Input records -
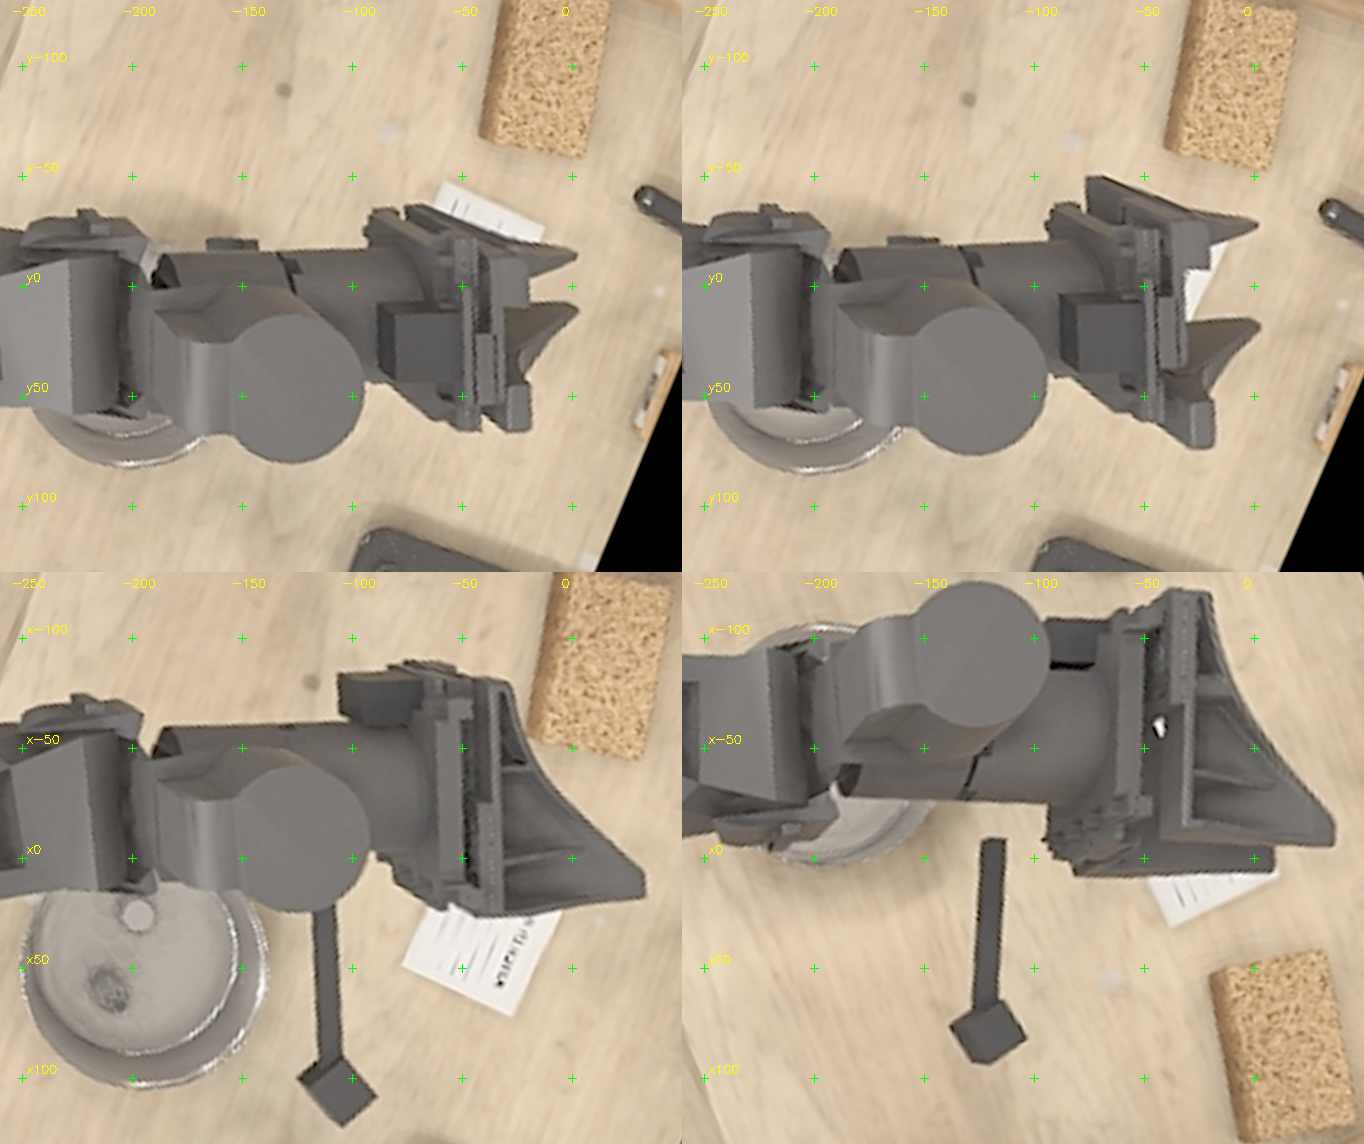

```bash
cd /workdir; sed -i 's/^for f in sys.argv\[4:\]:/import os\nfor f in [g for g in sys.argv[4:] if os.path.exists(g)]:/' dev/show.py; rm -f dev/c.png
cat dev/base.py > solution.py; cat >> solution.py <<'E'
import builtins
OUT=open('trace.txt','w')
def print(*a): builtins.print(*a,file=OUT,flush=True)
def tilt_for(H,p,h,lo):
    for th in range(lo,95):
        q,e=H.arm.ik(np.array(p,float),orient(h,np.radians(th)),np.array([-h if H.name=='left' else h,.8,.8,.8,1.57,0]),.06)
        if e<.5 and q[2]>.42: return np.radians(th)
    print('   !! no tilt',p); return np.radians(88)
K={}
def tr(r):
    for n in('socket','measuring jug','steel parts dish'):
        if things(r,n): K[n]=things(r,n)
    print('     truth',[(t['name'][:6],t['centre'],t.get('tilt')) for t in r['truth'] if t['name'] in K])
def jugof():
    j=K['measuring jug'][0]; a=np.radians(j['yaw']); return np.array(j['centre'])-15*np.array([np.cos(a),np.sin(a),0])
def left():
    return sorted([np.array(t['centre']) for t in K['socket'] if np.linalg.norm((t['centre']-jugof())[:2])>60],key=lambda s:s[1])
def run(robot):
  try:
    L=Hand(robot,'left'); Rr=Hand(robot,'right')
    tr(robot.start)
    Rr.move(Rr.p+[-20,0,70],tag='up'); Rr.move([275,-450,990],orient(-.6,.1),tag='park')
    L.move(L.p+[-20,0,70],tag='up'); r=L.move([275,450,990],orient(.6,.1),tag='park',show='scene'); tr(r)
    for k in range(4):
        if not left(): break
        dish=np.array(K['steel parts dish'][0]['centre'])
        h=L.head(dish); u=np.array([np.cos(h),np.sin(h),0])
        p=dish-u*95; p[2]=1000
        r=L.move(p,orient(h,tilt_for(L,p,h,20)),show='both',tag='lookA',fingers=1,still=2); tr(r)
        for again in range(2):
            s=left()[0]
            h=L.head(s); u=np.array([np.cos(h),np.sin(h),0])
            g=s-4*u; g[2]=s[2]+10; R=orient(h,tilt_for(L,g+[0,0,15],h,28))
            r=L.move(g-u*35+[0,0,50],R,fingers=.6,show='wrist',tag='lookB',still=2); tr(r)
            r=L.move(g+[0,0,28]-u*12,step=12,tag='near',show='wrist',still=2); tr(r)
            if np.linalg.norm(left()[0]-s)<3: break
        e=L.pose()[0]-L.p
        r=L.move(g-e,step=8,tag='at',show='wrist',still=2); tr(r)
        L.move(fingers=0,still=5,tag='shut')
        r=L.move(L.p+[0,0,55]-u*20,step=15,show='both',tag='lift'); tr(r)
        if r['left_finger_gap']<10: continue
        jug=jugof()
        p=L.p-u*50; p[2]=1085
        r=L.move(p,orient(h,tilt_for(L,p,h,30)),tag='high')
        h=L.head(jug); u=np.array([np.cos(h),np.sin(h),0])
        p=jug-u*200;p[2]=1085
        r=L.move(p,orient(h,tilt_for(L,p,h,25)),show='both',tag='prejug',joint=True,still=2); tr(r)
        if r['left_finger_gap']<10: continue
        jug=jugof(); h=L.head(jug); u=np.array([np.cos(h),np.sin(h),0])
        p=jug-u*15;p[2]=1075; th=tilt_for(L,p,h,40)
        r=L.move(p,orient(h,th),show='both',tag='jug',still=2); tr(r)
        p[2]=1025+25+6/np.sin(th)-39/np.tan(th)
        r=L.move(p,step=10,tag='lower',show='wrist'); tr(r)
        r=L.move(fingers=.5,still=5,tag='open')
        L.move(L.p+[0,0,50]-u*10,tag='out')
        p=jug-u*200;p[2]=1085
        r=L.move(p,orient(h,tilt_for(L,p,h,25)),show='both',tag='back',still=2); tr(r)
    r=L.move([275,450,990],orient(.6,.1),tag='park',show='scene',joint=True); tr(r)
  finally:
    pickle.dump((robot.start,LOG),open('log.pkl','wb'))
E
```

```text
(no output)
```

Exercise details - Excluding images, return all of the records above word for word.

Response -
```bash
cd /workdir; sed -i 's/^for f in sys.argv\[4:\]:/import os\nfor f in [g for g in sys.argv[4:] if os.path.exists(g)]:/' dev/show.py; rm -f dev/c.png
cat dev/base.py > solution.py; cat >> solution.py <<'E'
import builtins
OUT=open('trace.txt','w')
def print(*a): builtins.print(*a,file=OUT,flush=True)
def tilt_for(H,p,h,lo):
    for th in range(lo,95):
        q,e=H.arm.ik(np.array(p,float),orient(h,np.radians(th)),np.array([-h if H.name=='left' else h,.8,.8,.8,1.57,0]),.06)
        if e<.5 and q[2]>.42: return np.radians(th)
    print('   !! no tilt',p); return np.radians(88)
K={}
def tr(r):
    for n in('socket','measuring jug','steel parts dish'):
        if things(r,n): K[n]=things(r,n)
    print('     truth',[(t['name'][:6],t['centre'],t.get('tilt')) for t in r['truth'] if t['name'] in K])
def jugof():
    j=K['measuring jug'][0]; a=np.radians(j['yaw']); return np.array(j['centre'])-15*np.array([np.cos(a),np.sin(a),0])
def left():
    return sorted([np.array(t['centre']) for t in K['socket'] if np.linalg.norm((t['centre']-jugof())[:2])>60],key=lambda s:s[1])
def run(robot):
  try:
    L=Hand(robot,'left'); Rr=Hand(robot,'right')
    tr(robot.start)
    Rr.move(Rr.p+[-20,0,70],tag='up'); Rr.move([275,-450,990],orient(-.6,.1),tag='park')
    L.move(L.p+[-20,0,70],tag='up'); r=L.move([275,450,990],orient(.6,.1),tag='park',show='scene'); tr(r)
    for k in range(4):
        if not left(): break
        dish=np.array(K['steel parts dish'][0]['centre'])
        h=L.head(dish); u=np.array([np.cos(h),np.sin(h),0])
        p=dish-u*95; p[2]=1000
        r=L.move(p,orient(h,tilt_for(L,p,h,20)),show='both',tag='lookA',fingers=1,still=2); tr(r)
        for again in range(2):
            s=left()[0]
            h=L.head(s); u=np.array([np.cos(h),np.sin(h),0])
            g=s-4*u; g[2]=s[2]+10; R=orient(h,tilt_for(L,g+[0,0,15],h,28))
            r=L.move(g-u*35+[0,0,50],R,fingers=.6,show='wrist',tag='lookB',still=2); tr(r)
            r=L.move(g+[0,0,28]-u*12,step=12,tag='near',show='wrist',still=2); tr(r)
            if np.linalg.norm(left()[0]-s)<3: break
        e=L.pose()[0]-L.p
        r=L.move(g-e,step=8,tag='at',show='wrist',still=2); tr(r)
        L.move(fingers=0,still=5,tag='shut')
        r=L.move(L.p+[0,0,55]-u*20,step=15,show='both',tag='lift'); tr(r)
        if r['left_finger_gap']<10: continue
        jug=jugof()
        p=L.p-u*50; p[2]=1085
        r=L.move(p,orient(h,tilt_for(L,p,h,30)),tag='high')
        h=L.head(jug); u=np.array([np.cos(h),np.sin(h),0])
        p=jug-u*200;p[2]=1085
        r=L.move(p,orient(h,tilt_for(L,p,h,25)),show='both',tag='prejug',joint=True,still=2); tr(r)
        if r['left_finger_gap']<10: continue
        jug=jugof(); h=L.head(jug); u=np.array([np.cos(h),np.sin(h),0])
        p=jug-u*15;p[2]=1075; th=tilt_for(L,p,h,40)
        r=L.move(p,orient(h,th),show='both',tag='jug',still=2); tr(r)
        p[2]=1025+25+6/np.sin(th)-39/np.tan(th)
        r=L.move(p,step=10,tag='lower',show='wrist'); tr(r)
        r=L.move(fingers=.5,still=5,tag='open')
        L.move(L.p+[0,0,50]-u*10,tag='out')
        p=jug-u*200;p[2]=1085
        r=L.move(p,orient(h,tilt_for(L,p,h,25)),show='both',tag='back',still=2); tr(r)
    r=L.move([275,450,990],orient(.6,.1),tag='park',show='scene',joint=True); tr(r)
  finally:
    pickle.dump((robot.start,LOG),open('log.pkl','wb'))
E
```

```text
(no output)
```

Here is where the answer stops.